Archive for the ‘religious freedom’ Category

Dalai Lama: China Unfit To Be Superpower

December 5, 2008

China lacks the moral authority, including over the question of Tibet, to be a true superpower, the Dalai Lama said Thursday during a European tour that has angered Beijing.

After addressing the EU parliament in Brussels, the Tibetan spiritual leader said China “deserves to be a superpower” given its huge population and economic and military strength.

“Now one important factor is moral authority and that is lacking,” he told a press conference in Brussels.

AFP

Exiled Tibetan spiritual leader Dalai Lama speaks to the press ... 
Exiled Tibetan spiritual leader Dalai Lama speaks to the press at the EU Parliament in Brussels. China lacks the moral authority, including over the question of Tibet, to be a true superpower, the Dalai Lama said Thursday during a European tour that has angered Beijing.(AFP/John Thys)

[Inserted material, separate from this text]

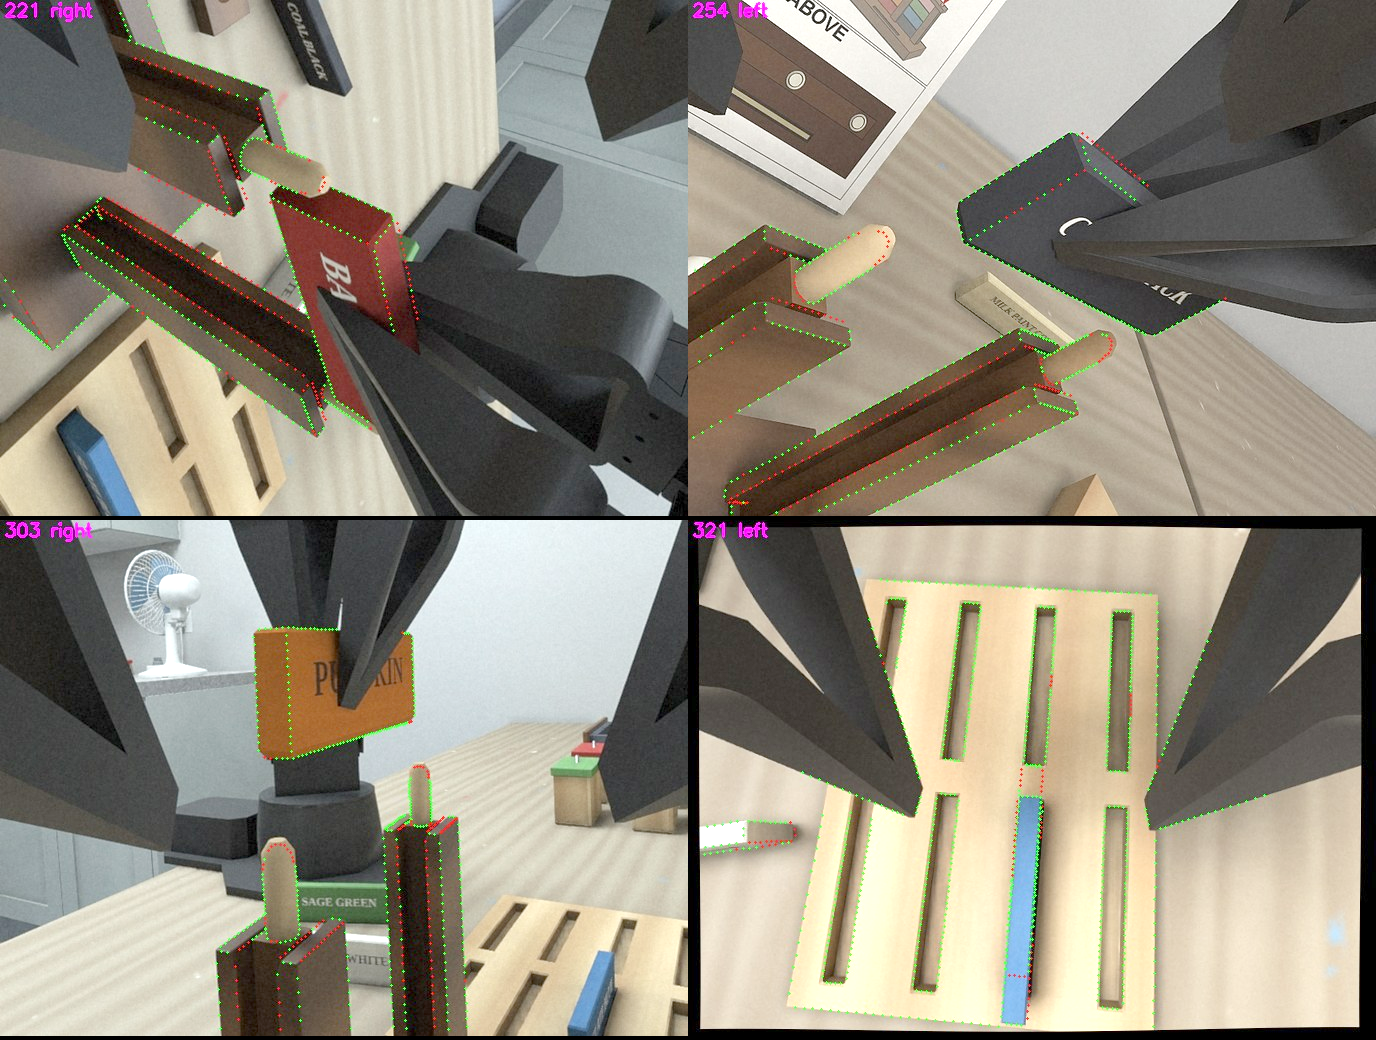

“Because of its very poor record on human rights and religious freedom and freedom of expression and freedom of the press — too much censorship — the image of China in the field of moral authority is very, very poor,” he said.

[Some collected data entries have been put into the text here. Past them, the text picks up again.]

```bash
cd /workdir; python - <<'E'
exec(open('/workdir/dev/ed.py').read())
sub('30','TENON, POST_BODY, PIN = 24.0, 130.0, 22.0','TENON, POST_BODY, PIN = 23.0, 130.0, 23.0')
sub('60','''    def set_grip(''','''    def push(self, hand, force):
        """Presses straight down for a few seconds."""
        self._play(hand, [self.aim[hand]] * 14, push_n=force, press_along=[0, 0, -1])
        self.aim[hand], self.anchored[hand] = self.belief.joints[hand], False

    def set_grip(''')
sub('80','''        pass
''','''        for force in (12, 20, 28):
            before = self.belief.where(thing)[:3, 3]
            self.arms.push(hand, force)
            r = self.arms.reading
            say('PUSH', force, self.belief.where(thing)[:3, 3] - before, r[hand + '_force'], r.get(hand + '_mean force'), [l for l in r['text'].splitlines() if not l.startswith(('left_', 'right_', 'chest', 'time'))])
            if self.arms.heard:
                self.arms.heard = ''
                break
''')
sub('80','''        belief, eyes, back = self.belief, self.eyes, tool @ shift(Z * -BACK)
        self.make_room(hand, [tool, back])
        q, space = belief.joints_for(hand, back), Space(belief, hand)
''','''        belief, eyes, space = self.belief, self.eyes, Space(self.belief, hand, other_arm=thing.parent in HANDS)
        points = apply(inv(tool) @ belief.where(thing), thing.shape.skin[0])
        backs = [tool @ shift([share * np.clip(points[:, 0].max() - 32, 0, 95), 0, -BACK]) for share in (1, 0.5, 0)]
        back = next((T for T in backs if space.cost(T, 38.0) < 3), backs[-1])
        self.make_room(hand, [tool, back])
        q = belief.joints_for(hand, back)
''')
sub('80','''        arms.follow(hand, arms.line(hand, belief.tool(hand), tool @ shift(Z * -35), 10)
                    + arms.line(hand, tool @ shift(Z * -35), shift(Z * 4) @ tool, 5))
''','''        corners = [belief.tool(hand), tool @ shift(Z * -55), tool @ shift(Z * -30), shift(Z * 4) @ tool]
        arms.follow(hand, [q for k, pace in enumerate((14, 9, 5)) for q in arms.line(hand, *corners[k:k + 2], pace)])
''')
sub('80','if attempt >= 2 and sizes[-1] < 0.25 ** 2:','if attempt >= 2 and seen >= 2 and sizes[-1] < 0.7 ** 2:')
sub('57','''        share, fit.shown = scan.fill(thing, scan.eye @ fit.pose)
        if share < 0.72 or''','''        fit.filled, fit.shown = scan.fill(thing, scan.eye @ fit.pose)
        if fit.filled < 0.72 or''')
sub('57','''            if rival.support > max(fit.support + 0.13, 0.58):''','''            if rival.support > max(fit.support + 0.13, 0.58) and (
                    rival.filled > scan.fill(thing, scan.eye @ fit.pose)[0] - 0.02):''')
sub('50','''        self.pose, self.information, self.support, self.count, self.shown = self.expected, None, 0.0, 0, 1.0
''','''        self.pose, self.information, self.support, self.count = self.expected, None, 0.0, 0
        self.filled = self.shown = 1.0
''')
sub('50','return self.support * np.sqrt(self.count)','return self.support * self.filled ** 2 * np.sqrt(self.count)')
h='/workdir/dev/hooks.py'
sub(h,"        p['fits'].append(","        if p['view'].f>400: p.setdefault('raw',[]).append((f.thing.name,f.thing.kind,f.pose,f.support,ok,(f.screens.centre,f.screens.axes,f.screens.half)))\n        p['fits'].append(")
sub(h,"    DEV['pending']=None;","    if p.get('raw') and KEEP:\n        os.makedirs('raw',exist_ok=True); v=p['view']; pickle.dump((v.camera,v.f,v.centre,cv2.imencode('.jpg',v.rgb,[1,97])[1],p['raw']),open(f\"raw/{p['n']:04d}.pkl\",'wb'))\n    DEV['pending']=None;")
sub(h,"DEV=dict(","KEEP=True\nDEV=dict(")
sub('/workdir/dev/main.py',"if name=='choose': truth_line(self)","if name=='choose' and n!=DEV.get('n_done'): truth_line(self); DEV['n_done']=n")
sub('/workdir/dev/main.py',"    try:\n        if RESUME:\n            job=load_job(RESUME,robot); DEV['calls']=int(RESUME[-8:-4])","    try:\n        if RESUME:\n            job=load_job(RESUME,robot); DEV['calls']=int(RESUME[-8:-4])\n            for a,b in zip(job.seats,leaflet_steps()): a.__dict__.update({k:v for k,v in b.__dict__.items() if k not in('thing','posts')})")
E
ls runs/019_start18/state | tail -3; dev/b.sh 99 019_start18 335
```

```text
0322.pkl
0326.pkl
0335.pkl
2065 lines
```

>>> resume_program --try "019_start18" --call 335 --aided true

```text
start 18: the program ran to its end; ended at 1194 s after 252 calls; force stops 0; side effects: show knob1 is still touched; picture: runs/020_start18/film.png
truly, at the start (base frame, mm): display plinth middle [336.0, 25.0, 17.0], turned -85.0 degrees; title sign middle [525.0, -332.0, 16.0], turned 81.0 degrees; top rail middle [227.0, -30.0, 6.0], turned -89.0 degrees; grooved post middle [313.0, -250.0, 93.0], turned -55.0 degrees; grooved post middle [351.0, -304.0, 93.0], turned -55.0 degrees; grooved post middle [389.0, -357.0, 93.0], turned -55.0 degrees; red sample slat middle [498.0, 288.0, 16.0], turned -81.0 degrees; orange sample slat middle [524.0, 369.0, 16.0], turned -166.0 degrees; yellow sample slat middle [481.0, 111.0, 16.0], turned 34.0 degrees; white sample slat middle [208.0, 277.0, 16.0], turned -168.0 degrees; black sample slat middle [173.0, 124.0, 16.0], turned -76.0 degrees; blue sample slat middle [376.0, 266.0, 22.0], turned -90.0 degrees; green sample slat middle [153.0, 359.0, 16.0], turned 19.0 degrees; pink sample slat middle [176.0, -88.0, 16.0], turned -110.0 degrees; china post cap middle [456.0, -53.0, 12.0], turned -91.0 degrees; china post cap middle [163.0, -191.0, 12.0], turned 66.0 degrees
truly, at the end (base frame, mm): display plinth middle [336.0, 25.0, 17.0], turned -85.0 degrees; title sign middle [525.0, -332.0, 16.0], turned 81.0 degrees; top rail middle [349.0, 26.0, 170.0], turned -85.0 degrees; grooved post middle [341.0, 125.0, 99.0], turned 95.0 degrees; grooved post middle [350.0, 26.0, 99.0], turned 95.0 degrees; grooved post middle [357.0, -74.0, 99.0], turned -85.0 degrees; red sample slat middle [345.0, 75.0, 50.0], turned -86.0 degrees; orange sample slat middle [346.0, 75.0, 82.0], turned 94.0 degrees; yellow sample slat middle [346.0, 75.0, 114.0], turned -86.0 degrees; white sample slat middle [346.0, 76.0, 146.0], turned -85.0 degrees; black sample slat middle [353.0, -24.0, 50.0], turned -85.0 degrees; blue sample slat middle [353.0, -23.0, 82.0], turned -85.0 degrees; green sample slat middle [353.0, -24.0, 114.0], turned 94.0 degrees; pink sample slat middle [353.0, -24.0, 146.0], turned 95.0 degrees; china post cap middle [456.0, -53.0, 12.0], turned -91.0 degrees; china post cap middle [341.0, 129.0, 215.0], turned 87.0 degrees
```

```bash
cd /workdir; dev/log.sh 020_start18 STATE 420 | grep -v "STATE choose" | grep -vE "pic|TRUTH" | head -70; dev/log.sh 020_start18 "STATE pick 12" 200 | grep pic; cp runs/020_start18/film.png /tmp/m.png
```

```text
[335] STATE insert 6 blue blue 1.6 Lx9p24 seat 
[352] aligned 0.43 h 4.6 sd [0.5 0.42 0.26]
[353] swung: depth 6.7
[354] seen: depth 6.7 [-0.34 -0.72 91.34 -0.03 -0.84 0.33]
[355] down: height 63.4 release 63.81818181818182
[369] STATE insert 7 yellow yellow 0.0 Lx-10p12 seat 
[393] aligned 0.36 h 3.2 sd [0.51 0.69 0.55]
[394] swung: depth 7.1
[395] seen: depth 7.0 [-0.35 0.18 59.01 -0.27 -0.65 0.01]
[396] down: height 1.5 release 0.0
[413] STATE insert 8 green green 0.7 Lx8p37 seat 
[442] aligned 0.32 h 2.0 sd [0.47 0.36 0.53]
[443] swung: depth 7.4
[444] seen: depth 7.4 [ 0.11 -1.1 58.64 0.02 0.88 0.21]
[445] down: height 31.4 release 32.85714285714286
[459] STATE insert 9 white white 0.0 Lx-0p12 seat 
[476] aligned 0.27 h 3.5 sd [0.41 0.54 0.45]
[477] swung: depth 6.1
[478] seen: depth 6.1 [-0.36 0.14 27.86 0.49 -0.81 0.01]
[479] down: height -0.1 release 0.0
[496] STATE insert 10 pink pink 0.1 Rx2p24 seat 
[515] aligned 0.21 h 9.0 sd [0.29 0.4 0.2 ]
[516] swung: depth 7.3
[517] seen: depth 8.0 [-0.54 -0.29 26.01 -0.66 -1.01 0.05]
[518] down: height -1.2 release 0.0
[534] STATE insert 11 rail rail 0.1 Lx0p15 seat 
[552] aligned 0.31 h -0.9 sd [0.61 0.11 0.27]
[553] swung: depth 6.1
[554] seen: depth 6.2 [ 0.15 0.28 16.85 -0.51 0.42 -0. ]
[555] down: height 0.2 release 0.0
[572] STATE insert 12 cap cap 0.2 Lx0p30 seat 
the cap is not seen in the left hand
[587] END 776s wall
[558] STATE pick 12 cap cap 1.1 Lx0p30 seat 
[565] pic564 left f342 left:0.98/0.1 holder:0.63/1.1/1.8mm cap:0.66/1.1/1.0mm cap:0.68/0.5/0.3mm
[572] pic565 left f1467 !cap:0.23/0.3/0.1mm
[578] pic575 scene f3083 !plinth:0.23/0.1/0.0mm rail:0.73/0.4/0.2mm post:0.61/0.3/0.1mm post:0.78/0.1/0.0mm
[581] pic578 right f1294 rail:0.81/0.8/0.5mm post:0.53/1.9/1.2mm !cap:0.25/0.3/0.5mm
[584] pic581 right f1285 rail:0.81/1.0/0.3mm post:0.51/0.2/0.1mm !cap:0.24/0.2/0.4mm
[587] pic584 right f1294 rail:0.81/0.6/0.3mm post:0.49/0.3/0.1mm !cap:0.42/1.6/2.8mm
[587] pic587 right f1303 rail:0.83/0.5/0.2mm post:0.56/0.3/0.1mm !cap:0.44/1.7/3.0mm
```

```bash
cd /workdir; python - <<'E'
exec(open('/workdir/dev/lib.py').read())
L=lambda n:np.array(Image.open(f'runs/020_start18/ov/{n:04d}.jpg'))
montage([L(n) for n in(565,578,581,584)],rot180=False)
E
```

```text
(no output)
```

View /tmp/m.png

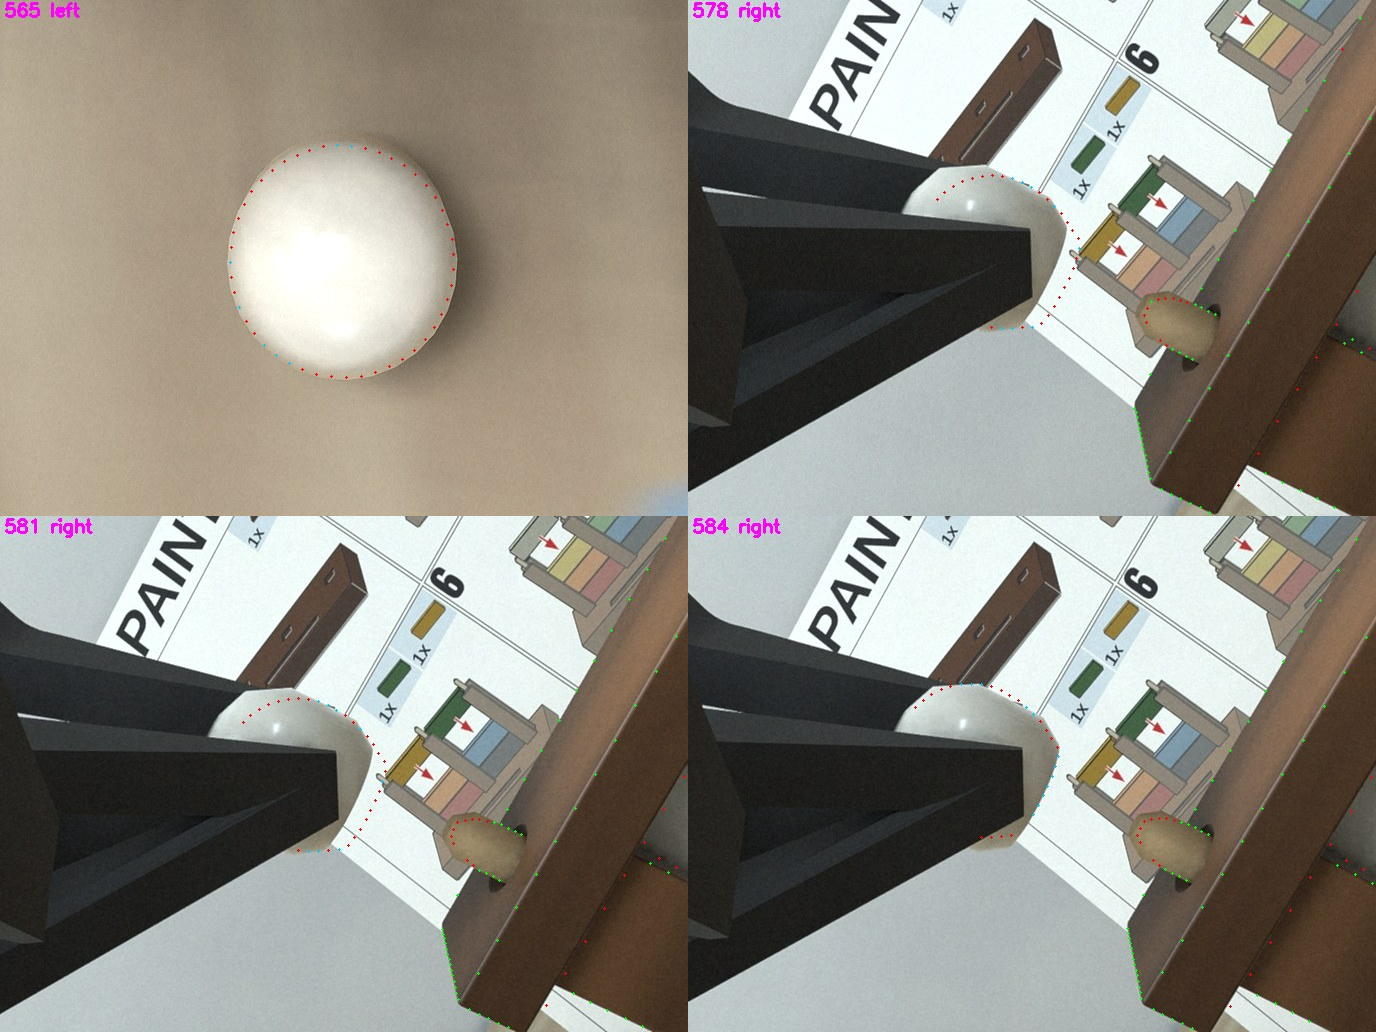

“The sensible Chinese realize China should now pay more attention in this field in order to get more respect from the rest of the world,” the Nobel peace laureate said.

He cited the problems of Tibet and separatist factions in the southwestern Chinese province of Xinjiang as areas where such a moral authority should be displayed. He also named Hong Kong and reunification with Taiwan.

He said he continued to have confidence in the Chinese people while doubting the government wanted serious talks on Tibet’s future.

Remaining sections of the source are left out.